Upon contact with biological fluids like serum, a protein corona (PC) complex forms on iron oxide nanoparticles (IONPs) in physiological environments and the proteins it contains influence how IONPs act in biological systems. Although the biological identity of PC-IONP complexes has often been studied in vitro and in vivo, there have been inconsistent results due to the differences in the animal of origin, the type of biological fluid, and the physicochemical properties of the IONPs. Here, we identified differences in the PC composition when it was derived from the sera of three species (bovine, murine, or human) and deposited on IONPs with similar core diameters but with different coatings [dimercaptosuccinic acid (DMSA), dextran (DEX), or 3-aminopropyl triethoxysilane (APS)], and we assessed how these differences influenced their effects on macrophages. We performed a comparative proteomic analysis to identify common proteins from the three sera that adsorb to each IONP coating and the 10 most strongly represented proteins in PCs. We demonstrated that the PC composition is dependent on the origin of the serum rather than the nature of the coating. The PC composition critically affects the interaction of IONPs with macrophages in self- or non-self identity models, influencing the activation and polarization of macrophages. However, such effects were more consistent for DMSA-IONPs. As such, a self biological identity of IONPs promotes the activation and M2 polarization of murine macrophages, while a non-self biological identity favors M1 polarization, producing larger quantities of ROS. In a human context, we observed the opposite effect, whereby a self biological identity of DMSA-IONPs promotes a mixed M1/M2 polarization with an increase in ROS production. Conversely, a non-self biological identity of IONPs provides nanoparticles with a stealthy character as no clear effects on human macrophages were evident. Thus, the biological identity of IONPs profoundly affects their interaction with macrophages, ultimately defining their biological impact on the immune system.

Iron Oxide Nanoparticle Coatings Dictate Cell Outcomes Despite the Influence of Protein Coronas.

A critical issue in nanomedicine is to understand the complex dynamics that dictate the interactions of nanoparticles (NPs) with their biological milieu. The most exposed part of a nanoparticle is its surface coating, which comes into contact with the biological medium and adsorbs proteins, forming what is known as a protein corona (PC). It is assumed that this PC mainly dictates the nanoparticle-cell interactions. As such, we set out to analyze how different coatings on iron oxide nanoparticles (MNPs) affect the composition of the PC that forms on top of them, and how these newly formed coronas influence the uptake of MNPs by macrophages and tumor cells, their subcellular location upon internalization, and their intracellular degradation. We found that different superficial charges of the coatings did not affect the PC composition, with an enrichment in proteins with affinity for divalent ions regardless of the type of coating. The iron oxide core of the MNP might become exposed to the biological medium, influencing the proteins that constitute the PCs. The presence of enzymes with hydrolase activity in the PC could explain the degradation of the coatings when they come into contact with the biological media. In terms of MNP internalization by cells, coatings mainly determine the endocytic pathways used, especially in terms of receptor-mediated endocytosis.
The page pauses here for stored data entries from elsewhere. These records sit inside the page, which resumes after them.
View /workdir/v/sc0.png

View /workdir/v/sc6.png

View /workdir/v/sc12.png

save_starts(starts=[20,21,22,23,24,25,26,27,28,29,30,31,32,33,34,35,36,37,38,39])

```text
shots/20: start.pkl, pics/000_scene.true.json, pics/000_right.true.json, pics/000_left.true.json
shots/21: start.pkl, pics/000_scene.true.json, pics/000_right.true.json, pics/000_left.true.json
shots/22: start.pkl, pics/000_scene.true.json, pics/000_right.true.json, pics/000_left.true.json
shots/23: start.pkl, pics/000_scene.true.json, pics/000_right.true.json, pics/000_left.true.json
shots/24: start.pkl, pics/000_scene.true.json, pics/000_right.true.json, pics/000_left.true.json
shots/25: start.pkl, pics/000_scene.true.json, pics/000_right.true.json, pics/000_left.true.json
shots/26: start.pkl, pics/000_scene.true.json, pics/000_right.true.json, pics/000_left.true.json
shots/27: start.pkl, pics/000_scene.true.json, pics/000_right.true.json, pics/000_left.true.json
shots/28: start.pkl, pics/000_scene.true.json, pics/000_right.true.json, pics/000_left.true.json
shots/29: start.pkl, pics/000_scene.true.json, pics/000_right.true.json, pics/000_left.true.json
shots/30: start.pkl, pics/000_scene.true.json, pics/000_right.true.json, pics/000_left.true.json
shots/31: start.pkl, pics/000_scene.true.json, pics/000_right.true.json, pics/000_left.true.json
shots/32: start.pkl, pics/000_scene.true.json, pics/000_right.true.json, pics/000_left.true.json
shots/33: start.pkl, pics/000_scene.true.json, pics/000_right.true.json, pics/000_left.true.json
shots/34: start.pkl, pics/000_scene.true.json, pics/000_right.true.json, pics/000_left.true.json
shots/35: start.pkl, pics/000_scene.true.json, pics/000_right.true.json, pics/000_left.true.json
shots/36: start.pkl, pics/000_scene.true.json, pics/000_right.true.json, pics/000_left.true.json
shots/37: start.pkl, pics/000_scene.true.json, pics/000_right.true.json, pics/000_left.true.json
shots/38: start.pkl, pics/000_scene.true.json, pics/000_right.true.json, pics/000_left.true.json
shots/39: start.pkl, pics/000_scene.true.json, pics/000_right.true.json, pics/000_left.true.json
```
However, the increase in hydrodynamic size provoked by the formation of the associated corona drives uptake mechanisms like macropinocytosis. Once inside the cells, the PC protected the NPs in their intracellular transit to lysosomes, where they were fully degraded. This understanding of how coatings and PCs influence different cellular processes will help design improved NPs for biomedical applications, taking into account the influence of the coating and corona on the biology of the NPs.